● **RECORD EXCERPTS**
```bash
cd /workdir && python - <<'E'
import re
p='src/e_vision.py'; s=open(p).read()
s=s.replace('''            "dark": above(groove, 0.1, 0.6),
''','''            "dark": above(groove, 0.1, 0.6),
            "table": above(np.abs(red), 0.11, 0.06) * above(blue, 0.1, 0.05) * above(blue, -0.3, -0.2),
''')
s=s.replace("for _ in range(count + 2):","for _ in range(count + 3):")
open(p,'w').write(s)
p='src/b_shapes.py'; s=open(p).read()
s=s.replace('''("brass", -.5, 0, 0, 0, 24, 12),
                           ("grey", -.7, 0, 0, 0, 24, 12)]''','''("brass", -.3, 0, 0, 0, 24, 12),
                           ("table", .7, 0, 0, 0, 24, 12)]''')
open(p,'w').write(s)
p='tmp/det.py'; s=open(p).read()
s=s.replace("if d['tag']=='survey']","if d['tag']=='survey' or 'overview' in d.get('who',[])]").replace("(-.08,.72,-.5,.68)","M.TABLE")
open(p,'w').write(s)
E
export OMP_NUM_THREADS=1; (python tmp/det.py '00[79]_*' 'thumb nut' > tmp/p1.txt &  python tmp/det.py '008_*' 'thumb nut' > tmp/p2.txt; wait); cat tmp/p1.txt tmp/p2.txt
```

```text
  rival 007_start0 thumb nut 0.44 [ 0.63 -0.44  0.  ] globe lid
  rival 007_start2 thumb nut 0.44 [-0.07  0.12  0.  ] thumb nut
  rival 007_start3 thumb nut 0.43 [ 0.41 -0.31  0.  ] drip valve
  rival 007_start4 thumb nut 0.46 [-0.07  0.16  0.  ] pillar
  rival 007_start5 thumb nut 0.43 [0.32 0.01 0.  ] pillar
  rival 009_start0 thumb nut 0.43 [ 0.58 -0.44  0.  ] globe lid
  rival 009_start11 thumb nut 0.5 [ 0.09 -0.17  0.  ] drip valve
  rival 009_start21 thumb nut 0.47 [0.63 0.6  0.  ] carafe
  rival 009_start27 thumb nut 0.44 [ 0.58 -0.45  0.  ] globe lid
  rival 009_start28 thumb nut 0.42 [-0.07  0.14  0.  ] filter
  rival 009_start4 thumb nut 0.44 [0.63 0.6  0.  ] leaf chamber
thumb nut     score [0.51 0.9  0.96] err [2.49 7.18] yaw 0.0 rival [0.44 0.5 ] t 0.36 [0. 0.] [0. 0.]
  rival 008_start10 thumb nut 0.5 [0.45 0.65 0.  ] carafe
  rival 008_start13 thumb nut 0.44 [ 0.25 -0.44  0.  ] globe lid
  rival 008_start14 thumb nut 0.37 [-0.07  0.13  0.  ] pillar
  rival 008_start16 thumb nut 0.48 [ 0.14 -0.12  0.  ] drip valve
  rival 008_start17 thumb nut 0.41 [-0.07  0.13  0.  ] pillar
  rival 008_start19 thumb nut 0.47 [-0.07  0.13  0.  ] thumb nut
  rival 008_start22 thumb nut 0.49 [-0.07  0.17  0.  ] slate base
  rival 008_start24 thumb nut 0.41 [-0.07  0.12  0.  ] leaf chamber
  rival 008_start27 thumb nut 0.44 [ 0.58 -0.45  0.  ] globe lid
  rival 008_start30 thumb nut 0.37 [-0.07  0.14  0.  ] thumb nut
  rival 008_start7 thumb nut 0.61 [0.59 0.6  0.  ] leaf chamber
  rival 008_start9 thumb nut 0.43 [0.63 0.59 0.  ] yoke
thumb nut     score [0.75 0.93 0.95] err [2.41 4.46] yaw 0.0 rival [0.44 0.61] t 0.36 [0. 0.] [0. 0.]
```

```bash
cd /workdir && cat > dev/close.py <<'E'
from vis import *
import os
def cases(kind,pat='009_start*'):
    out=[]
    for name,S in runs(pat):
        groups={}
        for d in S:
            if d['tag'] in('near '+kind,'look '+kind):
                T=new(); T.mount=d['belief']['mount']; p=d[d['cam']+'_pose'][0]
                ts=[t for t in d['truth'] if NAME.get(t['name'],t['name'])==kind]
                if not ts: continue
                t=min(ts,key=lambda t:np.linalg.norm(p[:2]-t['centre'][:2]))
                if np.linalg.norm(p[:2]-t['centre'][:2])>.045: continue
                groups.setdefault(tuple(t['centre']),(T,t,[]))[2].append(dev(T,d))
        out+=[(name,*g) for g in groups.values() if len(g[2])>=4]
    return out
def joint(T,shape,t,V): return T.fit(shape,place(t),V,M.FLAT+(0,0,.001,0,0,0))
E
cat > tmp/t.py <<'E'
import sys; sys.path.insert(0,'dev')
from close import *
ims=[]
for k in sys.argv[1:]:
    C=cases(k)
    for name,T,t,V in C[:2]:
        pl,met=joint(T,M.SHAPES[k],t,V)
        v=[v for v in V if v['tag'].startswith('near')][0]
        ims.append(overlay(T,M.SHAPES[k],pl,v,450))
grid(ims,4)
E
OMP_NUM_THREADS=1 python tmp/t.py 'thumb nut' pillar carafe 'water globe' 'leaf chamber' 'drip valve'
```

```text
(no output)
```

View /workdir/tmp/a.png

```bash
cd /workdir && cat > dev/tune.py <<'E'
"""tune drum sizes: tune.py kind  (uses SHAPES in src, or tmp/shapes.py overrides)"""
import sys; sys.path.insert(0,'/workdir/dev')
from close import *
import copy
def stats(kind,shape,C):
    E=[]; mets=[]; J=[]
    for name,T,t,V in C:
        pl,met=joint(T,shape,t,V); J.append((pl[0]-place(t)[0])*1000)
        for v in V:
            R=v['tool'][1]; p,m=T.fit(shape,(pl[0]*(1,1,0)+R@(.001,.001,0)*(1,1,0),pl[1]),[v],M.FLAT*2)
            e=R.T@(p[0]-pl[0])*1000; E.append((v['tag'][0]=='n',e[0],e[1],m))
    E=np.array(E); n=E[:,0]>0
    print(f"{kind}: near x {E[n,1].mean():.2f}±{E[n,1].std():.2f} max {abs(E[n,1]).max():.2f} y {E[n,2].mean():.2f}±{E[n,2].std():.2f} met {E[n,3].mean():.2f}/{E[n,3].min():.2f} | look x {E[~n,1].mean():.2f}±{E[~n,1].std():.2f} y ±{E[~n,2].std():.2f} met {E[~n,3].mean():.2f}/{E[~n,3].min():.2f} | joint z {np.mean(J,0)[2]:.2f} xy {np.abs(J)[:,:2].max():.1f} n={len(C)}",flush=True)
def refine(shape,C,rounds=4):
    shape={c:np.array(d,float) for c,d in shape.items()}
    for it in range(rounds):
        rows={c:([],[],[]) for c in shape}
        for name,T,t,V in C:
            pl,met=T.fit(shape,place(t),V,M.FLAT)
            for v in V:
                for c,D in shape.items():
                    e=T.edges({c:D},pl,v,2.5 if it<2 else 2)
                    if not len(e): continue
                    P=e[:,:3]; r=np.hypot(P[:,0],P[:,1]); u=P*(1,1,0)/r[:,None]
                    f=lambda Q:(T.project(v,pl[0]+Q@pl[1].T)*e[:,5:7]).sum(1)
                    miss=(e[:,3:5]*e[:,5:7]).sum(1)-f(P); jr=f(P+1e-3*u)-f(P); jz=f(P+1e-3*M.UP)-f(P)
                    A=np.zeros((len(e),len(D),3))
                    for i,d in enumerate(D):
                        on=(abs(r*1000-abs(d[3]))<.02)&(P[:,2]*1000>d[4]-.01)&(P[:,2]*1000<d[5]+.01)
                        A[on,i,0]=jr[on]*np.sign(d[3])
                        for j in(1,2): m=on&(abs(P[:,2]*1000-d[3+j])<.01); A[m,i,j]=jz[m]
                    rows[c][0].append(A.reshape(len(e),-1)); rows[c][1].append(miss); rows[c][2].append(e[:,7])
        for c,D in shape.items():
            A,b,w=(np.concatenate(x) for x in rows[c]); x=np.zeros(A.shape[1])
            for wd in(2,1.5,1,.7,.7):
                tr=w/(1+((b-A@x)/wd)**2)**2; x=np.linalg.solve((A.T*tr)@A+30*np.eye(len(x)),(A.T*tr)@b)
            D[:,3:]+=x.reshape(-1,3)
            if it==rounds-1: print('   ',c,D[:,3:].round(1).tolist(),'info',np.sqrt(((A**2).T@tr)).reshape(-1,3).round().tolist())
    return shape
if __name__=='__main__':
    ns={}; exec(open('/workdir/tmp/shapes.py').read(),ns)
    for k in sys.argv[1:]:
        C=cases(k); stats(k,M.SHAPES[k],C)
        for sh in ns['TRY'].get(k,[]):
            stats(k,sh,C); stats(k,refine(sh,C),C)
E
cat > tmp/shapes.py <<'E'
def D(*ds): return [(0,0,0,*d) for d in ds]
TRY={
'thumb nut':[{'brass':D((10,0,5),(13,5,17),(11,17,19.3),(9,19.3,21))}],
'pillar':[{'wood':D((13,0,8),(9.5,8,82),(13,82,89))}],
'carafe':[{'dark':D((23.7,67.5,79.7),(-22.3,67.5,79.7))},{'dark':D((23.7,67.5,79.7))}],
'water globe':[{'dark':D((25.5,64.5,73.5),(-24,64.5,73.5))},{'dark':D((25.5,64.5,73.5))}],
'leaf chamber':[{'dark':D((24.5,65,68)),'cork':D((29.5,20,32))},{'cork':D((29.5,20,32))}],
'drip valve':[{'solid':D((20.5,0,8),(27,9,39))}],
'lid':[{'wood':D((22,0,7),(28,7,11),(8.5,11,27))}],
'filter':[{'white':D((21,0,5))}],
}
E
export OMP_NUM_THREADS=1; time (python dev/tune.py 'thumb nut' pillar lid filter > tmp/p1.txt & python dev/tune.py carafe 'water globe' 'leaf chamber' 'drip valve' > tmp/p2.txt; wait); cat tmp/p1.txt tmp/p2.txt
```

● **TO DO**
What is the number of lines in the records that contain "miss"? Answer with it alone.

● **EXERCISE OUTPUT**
2